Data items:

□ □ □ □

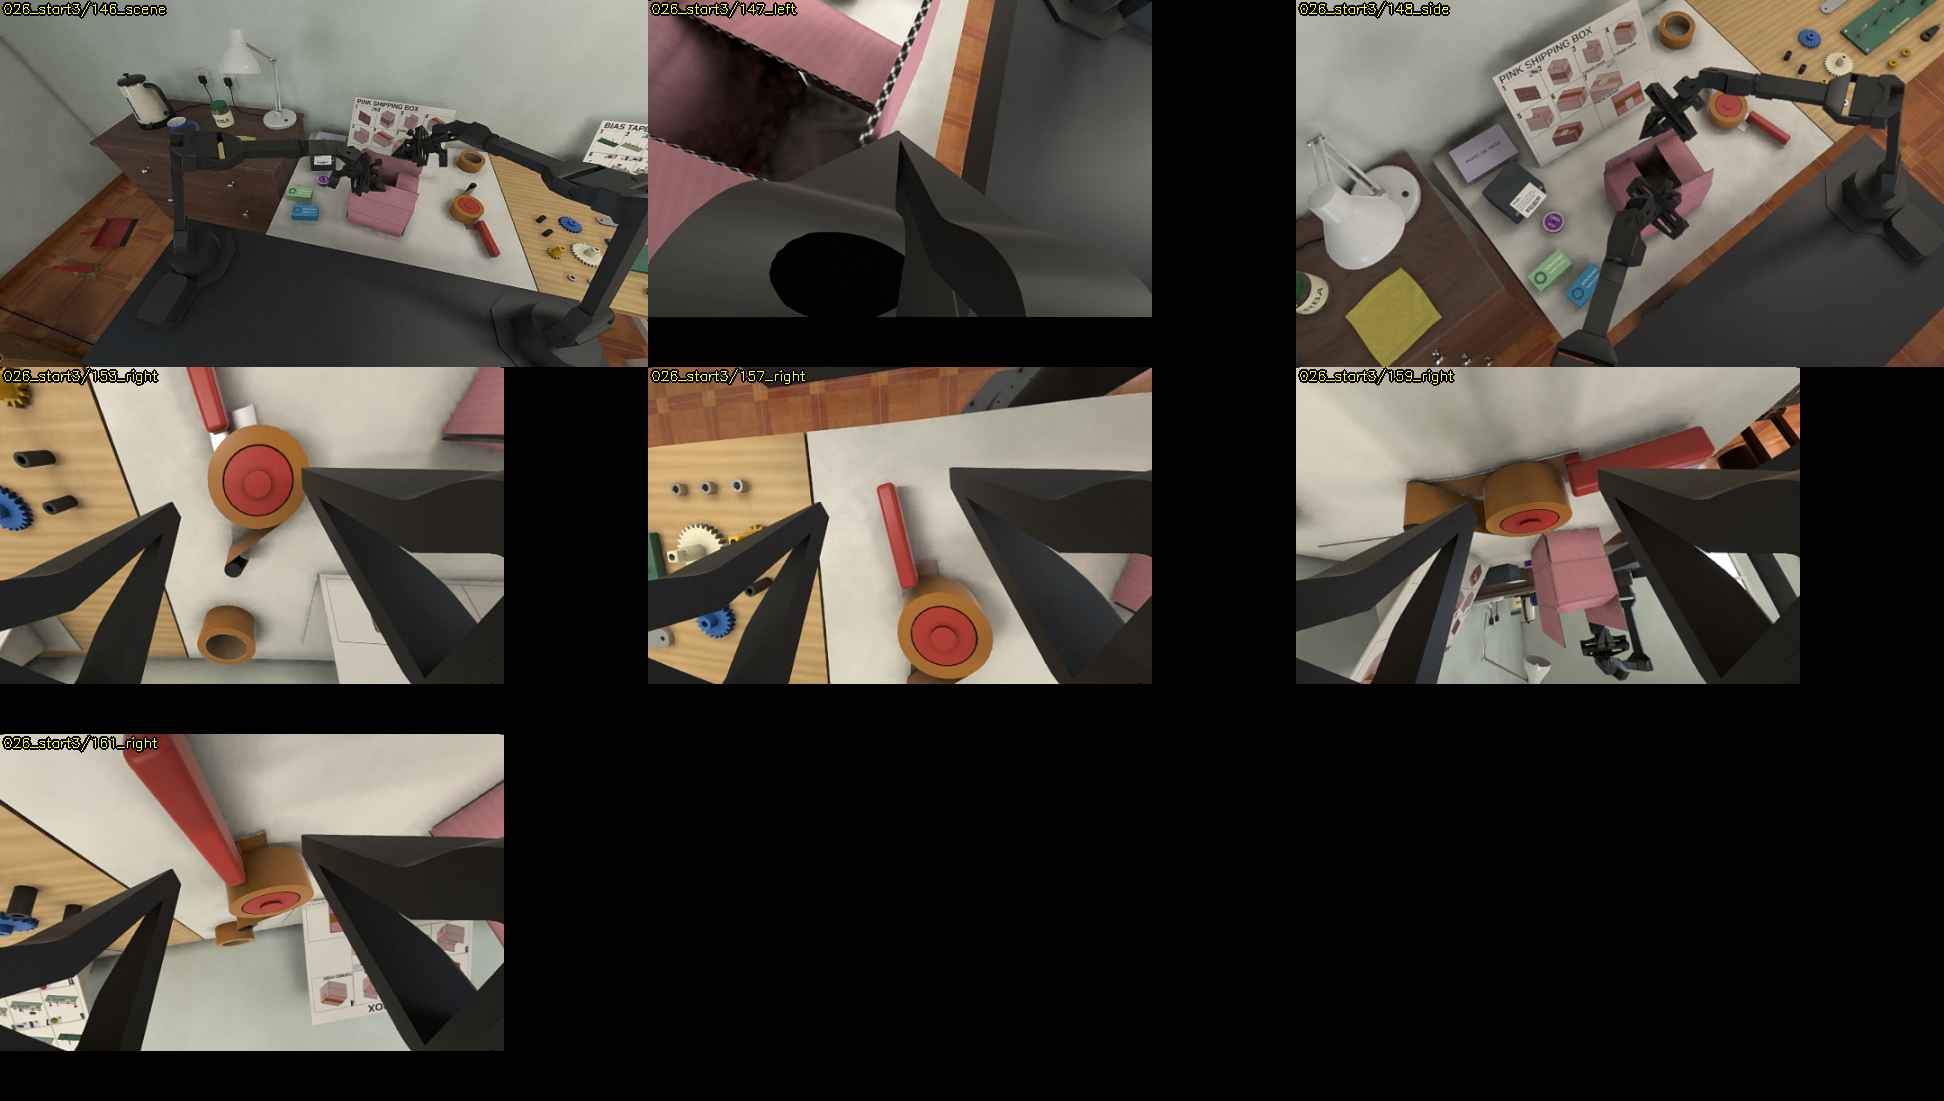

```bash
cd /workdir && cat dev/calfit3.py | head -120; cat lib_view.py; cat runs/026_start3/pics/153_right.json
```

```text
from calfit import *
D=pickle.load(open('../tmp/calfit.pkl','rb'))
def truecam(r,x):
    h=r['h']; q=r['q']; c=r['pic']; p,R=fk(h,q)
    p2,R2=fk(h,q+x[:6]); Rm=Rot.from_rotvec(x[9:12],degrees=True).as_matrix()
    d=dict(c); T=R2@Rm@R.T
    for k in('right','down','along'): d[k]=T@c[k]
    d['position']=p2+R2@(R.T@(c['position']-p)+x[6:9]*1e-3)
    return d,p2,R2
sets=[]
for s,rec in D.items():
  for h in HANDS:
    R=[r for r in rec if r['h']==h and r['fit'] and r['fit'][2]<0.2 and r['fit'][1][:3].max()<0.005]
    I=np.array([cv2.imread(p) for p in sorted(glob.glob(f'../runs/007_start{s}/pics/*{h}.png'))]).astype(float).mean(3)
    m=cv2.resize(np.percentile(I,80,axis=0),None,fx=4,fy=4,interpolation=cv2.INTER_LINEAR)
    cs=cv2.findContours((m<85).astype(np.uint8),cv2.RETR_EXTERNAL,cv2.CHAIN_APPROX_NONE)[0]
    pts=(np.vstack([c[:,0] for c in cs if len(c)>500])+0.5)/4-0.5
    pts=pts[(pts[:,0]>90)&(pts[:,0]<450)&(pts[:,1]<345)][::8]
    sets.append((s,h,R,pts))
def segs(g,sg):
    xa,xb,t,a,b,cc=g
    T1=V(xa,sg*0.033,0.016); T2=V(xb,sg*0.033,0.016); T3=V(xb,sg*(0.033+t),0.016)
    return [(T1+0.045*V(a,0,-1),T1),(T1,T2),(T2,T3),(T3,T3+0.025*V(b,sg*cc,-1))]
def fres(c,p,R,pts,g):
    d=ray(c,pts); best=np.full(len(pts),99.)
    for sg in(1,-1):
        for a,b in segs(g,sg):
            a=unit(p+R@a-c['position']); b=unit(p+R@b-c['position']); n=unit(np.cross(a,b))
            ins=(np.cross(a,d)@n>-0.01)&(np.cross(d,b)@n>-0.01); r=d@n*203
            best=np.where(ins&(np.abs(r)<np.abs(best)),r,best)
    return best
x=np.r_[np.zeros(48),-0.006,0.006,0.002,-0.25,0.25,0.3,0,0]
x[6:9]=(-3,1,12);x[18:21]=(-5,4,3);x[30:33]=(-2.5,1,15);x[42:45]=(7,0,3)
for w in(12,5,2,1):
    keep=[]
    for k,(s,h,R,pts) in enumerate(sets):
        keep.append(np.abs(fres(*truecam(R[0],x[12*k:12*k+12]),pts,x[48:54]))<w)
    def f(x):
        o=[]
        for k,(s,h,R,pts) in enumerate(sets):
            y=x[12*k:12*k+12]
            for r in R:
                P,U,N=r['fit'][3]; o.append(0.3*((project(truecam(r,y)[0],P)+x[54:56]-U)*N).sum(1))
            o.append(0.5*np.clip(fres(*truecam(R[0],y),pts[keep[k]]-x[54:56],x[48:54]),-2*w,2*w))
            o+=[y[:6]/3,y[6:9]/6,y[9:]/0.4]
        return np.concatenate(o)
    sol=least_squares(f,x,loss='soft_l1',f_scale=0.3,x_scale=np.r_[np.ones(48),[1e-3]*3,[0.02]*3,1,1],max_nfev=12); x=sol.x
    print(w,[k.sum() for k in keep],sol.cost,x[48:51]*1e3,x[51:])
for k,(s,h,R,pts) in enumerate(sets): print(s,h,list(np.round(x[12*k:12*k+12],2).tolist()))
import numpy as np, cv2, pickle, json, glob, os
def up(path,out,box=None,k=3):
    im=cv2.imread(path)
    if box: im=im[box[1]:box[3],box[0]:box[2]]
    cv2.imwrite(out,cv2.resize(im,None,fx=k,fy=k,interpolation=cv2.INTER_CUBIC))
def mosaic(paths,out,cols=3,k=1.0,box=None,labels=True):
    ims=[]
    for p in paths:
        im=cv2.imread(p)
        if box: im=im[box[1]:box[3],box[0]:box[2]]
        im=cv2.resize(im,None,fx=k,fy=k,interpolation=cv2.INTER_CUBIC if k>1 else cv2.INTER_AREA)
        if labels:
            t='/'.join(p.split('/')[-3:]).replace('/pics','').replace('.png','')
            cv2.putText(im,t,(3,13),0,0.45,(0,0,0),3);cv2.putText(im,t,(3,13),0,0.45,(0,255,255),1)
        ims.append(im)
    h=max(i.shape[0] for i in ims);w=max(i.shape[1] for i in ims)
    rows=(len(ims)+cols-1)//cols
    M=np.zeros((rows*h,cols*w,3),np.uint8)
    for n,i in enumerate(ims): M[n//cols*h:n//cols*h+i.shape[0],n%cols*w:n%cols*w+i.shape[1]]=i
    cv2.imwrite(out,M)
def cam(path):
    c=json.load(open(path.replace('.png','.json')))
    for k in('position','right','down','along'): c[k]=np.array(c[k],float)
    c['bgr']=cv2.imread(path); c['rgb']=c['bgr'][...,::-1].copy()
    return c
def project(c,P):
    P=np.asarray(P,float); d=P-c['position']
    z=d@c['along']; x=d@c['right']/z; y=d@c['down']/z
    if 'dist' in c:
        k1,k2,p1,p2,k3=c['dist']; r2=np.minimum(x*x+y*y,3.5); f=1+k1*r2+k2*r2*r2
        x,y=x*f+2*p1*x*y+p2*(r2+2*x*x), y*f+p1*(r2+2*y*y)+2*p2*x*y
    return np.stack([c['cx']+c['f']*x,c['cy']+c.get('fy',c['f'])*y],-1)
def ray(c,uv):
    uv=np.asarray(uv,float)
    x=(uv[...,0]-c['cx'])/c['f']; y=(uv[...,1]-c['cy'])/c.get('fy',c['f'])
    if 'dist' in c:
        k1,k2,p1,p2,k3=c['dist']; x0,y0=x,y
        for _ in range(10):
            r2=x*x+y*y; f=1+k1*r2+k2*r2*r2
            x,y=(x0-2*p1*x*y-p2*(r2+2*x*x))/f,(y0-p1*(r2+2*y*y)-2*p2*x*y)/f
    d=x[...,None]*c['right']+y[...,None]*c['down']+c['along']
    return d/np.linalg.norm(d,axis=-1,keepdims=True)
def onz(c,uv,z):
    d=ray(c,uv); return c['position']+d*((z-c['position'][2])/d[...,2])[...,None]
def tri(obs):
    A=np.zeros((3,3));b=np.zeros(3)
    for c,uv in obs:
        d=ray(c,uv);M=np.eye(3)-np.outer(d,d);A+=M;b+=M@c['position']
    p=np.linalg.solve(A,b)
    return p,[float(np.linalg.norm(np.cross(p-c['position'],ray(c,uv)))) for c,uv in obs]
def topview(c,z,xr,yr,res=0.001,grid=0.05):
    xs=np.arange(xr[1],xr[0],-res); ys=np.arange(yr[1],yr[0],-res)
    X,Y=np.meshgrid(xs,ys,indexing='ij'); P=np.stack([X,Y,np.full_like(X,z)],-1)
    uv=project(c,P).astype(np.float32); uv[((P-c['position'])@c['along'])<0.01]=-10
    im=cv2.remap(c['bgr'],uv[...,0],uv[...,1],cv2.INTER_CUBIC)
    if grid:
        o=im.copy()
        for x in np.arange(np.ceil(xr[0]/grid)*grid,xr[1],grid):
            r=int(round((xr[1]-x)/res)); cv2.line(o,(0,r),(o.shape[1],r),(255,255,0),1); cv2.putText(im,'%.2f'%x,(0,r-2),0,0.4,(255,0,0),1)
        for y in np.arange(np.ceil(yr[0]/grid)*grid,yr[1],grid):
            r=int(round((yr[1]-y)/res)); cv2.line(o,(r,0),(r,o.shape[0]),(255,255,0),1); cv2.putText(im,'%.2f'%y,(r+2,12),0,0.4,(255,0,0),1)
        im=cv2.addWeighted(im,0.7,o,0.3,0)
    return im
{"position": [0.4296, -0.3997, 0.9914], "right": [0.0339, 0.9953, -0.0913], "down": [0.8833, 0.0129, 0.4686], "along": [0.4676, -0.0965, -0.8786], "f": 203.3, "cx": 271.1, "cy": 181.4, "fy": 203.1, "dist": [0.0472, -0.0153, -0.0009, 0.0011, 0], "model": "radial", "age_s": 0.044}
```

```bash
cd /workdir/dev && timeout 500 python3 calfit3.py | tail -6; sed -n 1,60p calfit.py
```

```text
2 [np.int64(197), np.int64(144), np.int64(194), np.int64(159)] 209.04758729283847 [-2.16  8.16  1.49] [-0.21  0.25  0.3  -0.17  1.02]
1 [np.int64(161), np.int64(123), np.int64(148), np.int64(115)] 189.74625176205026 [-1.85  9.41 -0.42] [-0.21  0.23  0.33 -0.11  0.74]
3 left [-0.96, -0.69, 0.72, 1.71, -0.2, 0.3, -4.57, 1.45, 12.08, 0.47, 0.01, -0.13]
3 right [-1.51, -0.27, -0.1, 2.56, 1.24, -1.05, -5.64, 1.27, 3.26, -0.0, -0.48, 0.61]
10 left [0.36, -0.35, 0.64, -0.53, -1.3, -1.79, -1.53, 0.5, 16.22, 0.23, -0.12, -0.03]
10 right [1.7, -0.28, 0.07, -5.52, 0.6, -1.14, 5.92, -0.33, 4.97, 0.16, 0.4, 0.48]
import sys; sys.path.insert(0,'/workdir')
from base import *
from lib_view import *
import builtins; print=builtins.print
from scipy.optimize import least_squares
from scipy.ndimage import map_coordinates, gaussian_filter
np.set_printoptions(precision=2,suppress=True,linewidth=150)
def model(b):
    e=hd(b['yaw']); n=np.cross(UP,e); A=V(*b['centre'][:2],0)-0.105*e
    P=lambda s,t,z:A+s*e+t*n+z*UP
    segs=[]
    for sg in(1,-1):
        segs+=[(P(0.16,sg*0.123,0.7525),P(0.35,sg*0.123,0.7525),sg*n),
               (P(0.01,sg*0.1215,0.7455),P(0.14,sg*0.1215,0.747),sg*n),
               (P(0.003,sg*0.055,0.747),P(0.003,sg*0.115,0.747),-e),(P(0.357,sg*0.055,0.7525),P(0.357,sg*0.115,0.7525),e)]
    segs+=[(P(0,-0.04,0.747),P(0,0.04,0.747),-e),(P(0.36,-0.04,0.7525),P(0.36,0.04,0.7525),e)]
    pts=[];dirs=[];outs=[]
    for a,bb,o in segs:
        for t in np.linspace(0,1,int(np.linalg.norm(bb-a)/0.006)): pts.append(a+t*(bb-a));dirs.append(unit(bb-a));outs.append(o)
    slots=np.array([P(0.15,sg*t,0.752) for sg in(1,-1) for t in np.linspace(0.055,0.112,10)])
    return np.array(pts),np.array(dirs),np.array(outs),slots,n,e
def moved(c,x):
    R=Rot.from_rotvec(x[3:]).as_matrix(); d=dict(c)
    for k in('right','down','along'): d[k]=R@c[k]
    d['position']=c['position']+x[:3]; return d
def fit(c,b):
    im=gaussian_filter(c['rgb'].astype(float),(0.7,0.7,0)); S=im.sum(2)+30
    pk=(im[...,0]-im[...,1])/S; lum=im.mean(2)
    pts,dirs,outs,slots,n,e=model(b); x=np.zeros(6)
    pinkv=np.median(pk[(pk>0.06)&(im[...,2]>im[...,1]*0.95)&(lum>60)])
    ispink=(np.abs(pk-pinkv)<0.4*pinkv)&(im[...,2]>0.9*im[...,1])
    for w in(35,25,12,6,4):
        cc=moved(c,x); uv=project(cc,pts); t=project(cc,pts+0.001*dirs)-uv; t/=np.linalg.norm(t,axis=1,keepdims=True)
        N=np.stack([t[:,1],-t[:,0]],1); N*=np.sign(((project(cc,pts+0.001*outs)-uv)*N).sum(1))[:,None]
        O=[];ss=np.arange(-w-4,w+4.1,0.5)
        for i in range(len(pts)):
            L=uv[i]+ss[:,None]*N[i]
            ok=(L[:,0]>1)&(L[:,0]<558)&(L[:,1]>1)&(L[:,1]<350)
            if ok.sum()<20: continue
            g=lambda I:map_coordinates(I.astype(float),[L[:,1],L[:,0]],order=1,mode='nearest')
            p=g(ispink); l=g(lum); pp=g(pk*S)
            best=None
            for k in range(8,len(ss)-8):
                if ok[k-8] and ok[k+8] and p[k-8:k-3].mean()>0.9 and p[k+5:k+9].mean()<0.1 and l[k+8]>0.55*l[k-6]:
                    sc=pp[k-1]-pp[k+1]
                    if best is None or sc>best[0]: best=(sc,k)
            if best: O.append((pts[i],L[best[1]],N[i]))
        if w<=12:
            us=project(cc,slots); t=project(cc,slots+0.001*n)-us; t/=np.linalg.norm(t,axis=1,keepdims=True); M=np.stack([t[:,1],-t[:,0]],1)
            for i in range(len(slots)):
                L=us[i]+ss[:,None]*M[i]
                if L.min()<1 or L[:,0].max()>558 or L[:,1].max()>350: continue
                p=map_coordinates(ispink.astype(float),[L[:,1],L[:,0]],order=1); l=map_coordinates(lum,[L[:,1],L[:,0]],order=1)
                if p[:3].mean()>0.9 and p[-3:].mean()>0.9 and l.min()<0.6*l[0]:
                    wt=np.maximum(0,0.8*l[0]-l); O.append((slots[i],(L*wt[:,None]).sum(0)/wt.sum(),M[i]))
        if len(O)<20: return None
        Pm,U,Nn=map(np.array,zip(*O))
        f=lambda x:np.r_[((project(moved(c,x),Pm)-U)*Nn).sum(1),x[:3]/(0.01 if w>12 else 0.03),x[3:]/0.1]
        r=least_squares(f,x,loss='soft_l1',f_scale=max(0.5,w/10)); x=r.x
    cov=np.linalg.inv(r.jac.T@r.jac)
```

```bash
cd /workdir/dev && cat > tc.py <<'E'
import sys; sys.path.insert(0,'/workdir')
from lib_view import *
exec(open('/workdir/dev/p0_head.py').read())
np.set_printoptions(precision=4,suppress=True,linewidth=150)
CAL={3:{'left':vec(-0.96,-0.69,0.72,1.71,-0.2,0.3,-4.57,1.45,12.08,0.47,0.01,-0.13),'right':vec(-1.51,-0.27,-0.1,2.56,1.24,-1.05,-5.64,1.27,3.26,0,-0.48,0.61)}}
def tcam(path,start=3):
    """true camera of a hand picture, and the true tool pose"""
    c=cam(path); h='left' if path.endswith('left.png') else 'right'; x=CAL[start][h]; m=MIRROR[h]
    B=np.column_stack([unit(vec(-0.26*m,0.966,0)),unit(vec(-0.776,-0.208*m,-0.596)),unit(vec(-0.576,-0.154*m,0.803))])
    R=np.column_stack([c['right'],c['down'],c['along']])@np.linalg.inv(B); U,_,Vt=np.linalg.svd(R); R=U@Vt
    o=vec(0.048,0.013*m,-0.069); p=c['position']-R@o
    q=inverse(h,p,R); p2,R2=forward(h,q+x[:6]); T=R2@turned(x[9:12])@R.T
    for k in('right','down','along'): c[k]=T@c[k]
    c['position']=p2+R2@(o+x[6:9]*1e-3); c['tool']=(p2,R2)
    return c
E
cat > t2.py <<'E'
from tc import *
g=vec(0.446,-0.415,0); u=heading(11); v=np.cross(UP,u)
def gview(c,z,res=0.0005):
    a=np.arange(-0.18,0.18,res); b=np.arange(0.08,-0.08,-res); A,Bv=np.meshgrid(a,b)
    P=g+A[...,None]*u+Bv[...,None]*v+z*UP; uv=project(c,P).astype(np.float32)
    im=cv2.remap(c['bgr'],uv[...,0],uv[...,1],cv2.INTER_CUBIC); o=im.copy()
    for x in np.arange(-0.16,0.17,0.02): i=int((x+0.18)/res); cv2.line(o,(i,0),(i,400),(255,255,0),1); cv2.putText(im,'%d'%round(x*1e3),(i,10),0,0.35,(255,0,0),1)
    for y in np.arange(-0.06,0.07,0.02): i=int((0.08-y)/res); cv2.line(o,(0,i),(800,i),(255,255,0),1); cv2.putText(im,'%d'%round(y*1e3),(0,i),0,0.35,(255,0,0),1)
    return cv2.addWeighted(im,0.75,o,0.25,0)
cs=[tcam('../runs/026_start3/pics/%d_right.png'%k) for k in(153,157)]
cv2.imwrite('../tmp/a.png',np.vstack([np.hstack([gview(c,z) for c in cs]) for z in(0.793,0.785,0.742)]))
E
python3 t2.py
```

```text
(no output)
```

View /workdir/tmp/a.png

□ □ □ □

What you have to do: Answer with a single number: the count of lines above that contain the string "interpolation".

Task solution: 3